Para se ter uma ideia, Getúlio e uma grande comitiva desembarcaram do trem em Aracaju, no 30 de agosto de 1933, para inaugurar a grande obra do governo Maynard Gomes, numa concorrida solenidade. Naquele mesmo dia, o ditador inaugurou a desobstrução e o alargamento do Canal de Santa Maria, que ligava Aracaju a São Cristóvão, através dos rios Poxim e Vaza Barris, autorizou a construção de rodovias no interior, além do açude do Coité, no município de Frei Paulo. Foi uma festa de arromba!
Com pouco mais de 200 metros de extensão, a ponte de Pedra Branca foi considerada, à época, como a obra da década, pois os principais meios de locomoção em Sergipe eram o trem e as embarcações. O historiador Amâncio Cardoso ressalta no blog Fontes da História de Sergipe que a iniciativa viabilizou o transporte terrestre entre os municípios sergipanos, além de ter permitido a ligação dos estados nordestinos com os dos Sul e Sudeste do Brasil.
Antes dela, as pessoas dependiam basicamente do trem para viajar, por exemplo, entre Aracaju e Propriá. Professor Amâncio Cardoso recorre ao jornalista e escritor Carvalho Déda para destacar a relevância desse meio de transporte. Ao escrever sobre o modal, o intelectual simão-diense resgata o seguinte provérbio popular sobre as rodovias: “O trem apita é na curva”. Outro adágio imortalizado por Carvalho Déda ressalta que o relógio da estação era referência de pontualidade no saber popular: “Certo como o relógio de estrada de ferro”. É, quem atrasava era o trem!
Ainda sobre a dependência das rodovias pelos sergipanos, Amâncio cita o romance “Tereza Batista Cansada de Guerra”, do fabuloso escritor Jorge Amado. Um capítulo inteiro desta obra se passa na cidade sergipana de Boquim. “Ali, a personagem que dá título ao livro chega e parte de trem, vivendo dias trágicos, pois o município enfrentava uma grave epidemia de varíola. Num dos trechos da obra, o imortal baiano escreve que a doença “desceu em Boquim. (…), inoculou-se no foguista e no maquinista, mas o fez devagar, dando-lhes tempo para morrer na Bahia”. Misericórdia!
Pois bem!
Voltemos à afronta feita pelo pescador ao todo poderoso governador.
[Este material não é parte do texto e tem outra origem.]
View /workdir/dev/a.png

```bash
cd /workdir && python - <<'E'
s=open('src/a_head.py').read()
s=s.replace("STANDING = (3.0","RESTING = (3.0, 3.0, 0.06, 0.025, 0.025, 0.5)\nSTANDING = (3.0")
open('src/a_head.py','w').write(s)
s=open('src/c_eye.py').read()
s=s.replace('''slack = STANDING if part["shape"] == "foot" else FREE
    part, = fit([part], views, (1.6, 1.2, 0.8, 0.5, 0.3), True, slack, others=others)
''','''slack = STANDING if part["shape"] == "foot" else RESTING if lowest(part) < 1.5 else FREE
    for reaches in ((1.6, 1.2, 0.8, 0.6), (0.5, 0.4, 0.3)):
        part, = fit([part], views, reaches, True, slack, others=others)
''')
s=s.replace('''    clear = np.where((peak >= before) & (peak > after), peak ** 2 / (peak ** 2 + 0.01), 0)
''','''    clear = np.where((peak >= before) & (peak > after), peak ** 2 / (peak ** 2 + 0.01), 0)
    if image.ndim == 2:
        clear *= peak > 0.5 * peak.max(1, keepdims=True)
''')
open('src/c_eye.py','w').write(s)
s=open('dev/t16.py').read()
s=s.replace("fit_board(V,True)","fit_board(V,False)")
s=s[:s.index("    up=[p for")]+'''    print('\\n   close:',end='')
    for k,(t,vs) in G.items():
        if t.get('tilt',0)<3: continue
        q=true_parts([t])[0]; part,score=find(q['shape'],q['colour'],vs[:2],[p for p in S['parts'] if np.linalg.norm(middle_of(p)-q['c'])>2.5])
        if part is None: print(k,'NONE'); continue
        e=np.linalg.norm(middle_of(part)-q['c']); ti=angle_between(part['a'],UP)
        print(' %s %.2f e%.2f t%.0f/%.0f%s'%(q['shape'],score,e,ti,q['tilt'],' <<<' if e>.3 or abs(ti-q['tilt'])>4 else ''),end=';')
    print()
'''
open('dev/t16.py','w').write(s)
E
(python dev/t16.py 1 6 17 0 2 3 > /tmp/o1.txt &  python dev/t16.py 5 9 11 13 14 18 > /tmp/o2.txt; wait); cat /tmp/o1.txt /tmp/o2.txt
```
Neste epílogo, nos socorremos com o amigo memorialista sergipano Murilo Mellins. O autor do livro Aracaju Romântica que Vi e Vivi contou ao competente jornalista Luiz Eduardo Costa que o general e comitiva se deslocaram da capital para conhecer detalhes do local onde seria construída a tão esperada obra.
Em maio de 2015, já desativada e usada apenas para a passagem da enorme tubulação da Adutora do São Francisco, a ponte desabou, deixando a Grande Aracaju sem águas por vários dias
Segundo disse Mellins a Luiz, “a estrada era horrorosa. Cobertos de poeira, chegaram à beira do rio, Maynard Gomes, seu secretário Nicanor Ribeiro Nunes – pai de Zé Peixe e de Rita Peixe – e outros que se deslocaram num segundo automóvel, coisa raríssima naquele tempo. O general, então, quis atravessar os 200 e poucos metros do rio para olhar a outra margem, porém o canoeiro que usualmente fazia a travessia não estava com o seu barco. Um dos integrantes da comitiva, que conhecia bem a canoa, avistou-a ancorada no lado oposto e começou a chamá-lo, gritando alto”, detalha.
E a história se finda assim: “A comitiva governamental não imaginava que o barqueiro fazia suas necessidades fisiológicas, protegido pelo mato, e também devia estar muito bêbado. Ao ouvir os gritos, ver o grupo do outro lado e sem saber de quem se tratava, gritou de volta: ‘Me deixem cagar, seus merdas. Vá todo mundo pra puta que pariu’. Um ajudante de ordens, indignado com a afronta proferida da outra margem, perguntou ao governador: Excelência, posso prender o canoeiro? Ao que Maynard Gomes, do alto de sua patente, respondeu: “Só se você for até lá nadando”. Todos entraram nos automóveis e voltaram para Aracaju comendo poeira”.
E não aconteceu nadica de nada com o cagão. Home vôte!